There’s something else inside the envelope, an old photo that Shelby’s mom stuck in, the color faded, the edges upturned. It takes a moment before Shelby realizes she is the little girl in the picture. Her mother’s handwriting is on the back. Shelby at five. She’s wearing a sun hat and there’s a huge smile on her face. She is surrounded by stalks of dahlias, orange and yellow and pale red, with leaves so big you could write your life story on each one.
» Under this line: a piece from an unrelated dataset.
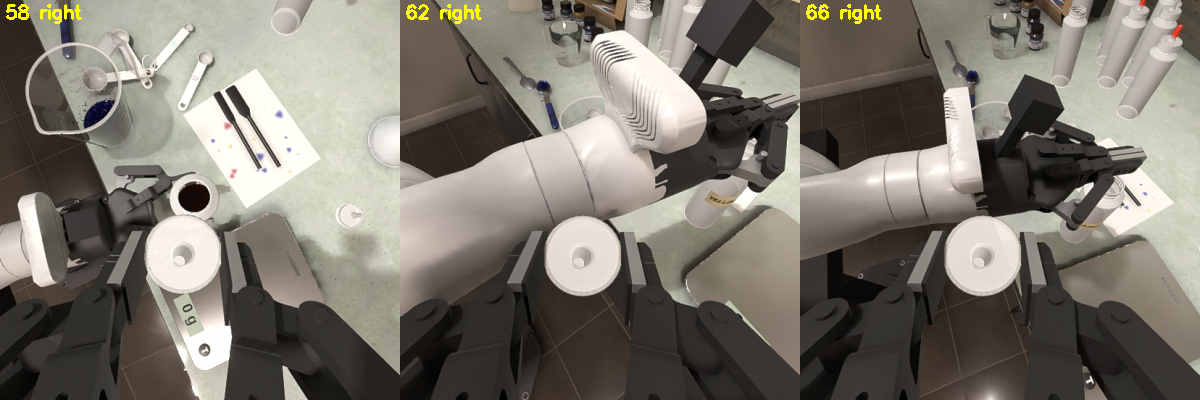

She looks like a flower in the garden, just like her mother said.

When the phone rings at five a.m., Shelby is dreaming that she’s following Helene through a field. There are white and black butterflies rising from the tall grass. There are flowers the size of pie plates. Shelby is her current age, but Helene hasn’t aged. She’s seventeen and beautiful, and she runs so fast her feet don’t touch the ground. When Shelby pulls herself out of her dream to grasp the phone, Maravelle is on the other end of the line. Teddy’s been arrested. Shelby is awake in an instant, pulling on her clothes before Maravelle is through telling her the story. She still smells the grass in the field. She feels the sunlight on her skin, though it’s a gray, rainy dawn.

“Do you have an attorney?” Shelby asks Maravelle. “And not that old real estate lawyer you dated. Maybe we can get Teddy out tonight. They can’t just lock someone up without probable cause.”

“There’s cause. His whole crew has been arrested for home invasion. It was supposed to be a robbery but the couple was in bed, so they were tied up and terrorized. I think the old man had a stroke. Maybe he’s dead.”